As is the normal course of events when a company such as Shepherds goes in to liquidation, both the company and Mr. Abraham were investigated by the Financial Services Authority (“FSA”) and the Insolvency service in the UK.
PWC in the same letter went on to say:
‘However, since I last wrote to you, both UK Financial Services Authority and the UK Insolvency Service have both chosen to take no action against any of the relevant parties.’
Mr. Abraham had been an FSA regulated individual for many years. He resigned from the FSA in April 2005 because he had not been a resident of the UK since 2003 and had no business interests in the UK. Upon receipt of his resignation, the FSA carried out an in-depth investigation prior to accepting it in July 2005. This is reported on the FSA website as public information:
http://www.fsa.gov.uk/register/indivSearchForm.do (Search for Michael Abraham) or follow this link: http://www.fsa.gov.uk/register/indivHistory.do?sid=313217 and click on “Disciplinary history”.
The FSA website shows that Mr. Abraham had previously been of approved status (Director, Investment Adviser, Apportionment and Oversight), that this status ended on July 22, 2005, and that there had been no disciplinary action against him.
Mr. Abraham states categorically that having been involved in financial services since January 1980, most of which was under regulation, he has had no complaints made against him.

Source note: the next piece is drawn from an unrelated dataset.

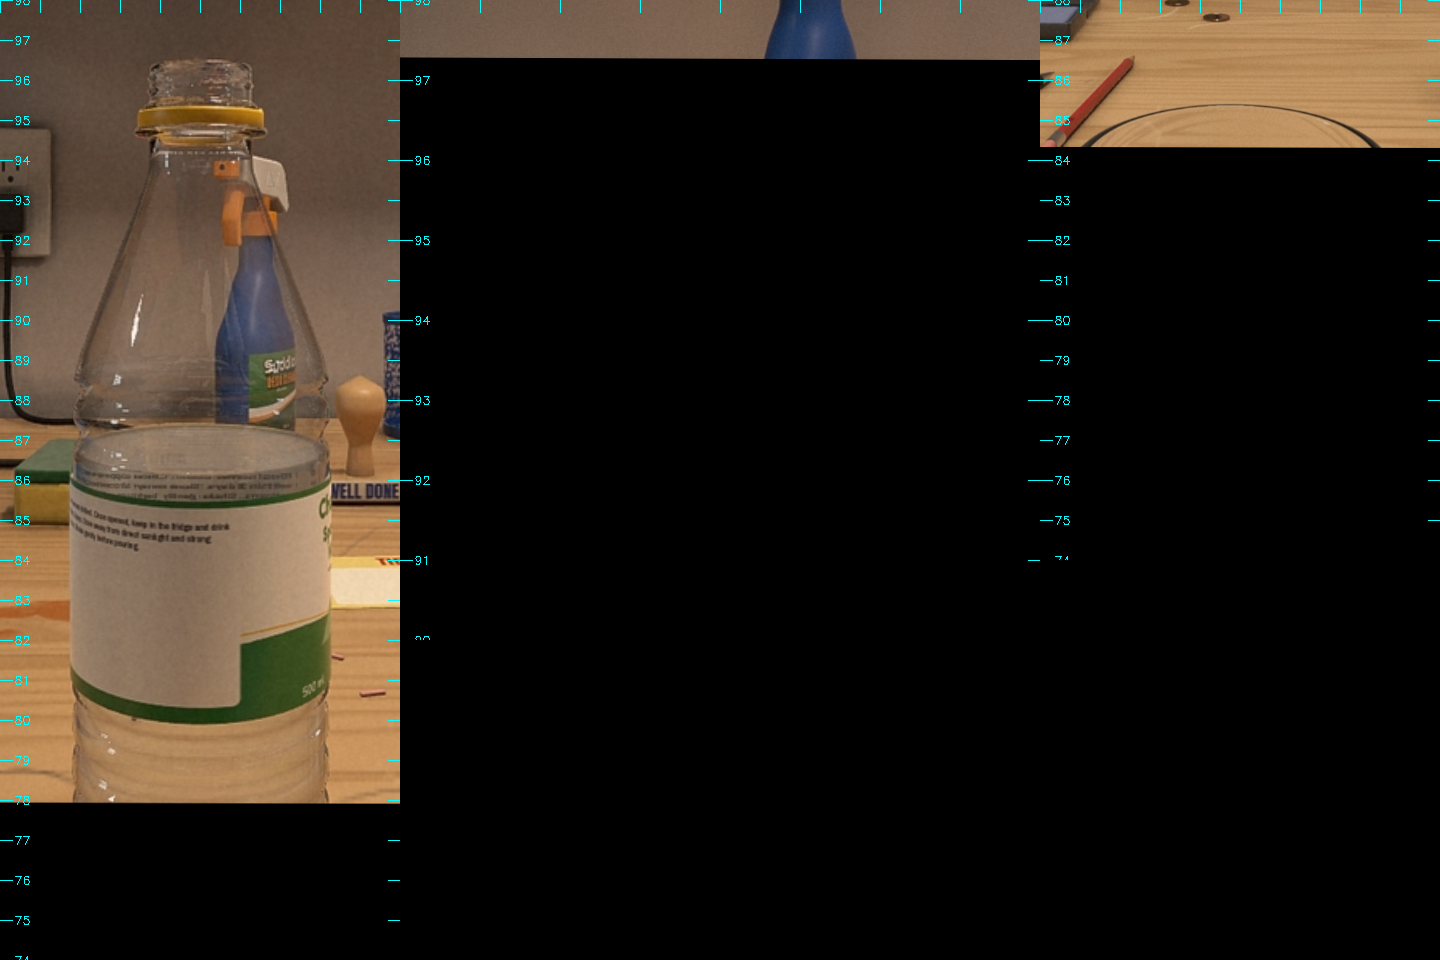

As is evident from the statements above Mr. Abraham was not specifically identified as being under investigation, though as a service provider it is implied.
When the FSC states, ‘the Commission has been investigating some aspects of the arrangements of certain of the funds’, it could therefore be surmised that they are investigating the performance of all regulated individuals. Mr. Abraham points out that for the Isle of Man this fund closure was a highly public affair, and the need to be seen to be doing something for the investors was paramount. However, it is a fact that at no time had Mr. Abraham been accused of any wrongdoing nor been questioned or received requests for information since the closure of the fund up until early 2010 when he received notice from the Isle of Man court that proceedings had been taken out against Mr Leach, Caledonian and him.
The basis of the complaint is that the Directors of the fund took commission from MBC. This is categorically denied.
The companies received commission from MBC the bulk of which was passed back to the investment Manager for support of fund activities. Directors were only ever paid fees or salaries. All of these matters are fully recorded in Shepherds audited account and the audited accounts of the Fund. They were also clearly declared in the documentation.
This, Mr Abraham feels is no more than the Receiver attempting to bully directors into settling an erroneous complaint and generating some extra money for the fund. He also points out that the case was not brought until more than 5 years after the suspension of the fund. He questions this timing, why so long? Is it that this is likely to increases the length of the Receviers tenure and the fees that he can charge.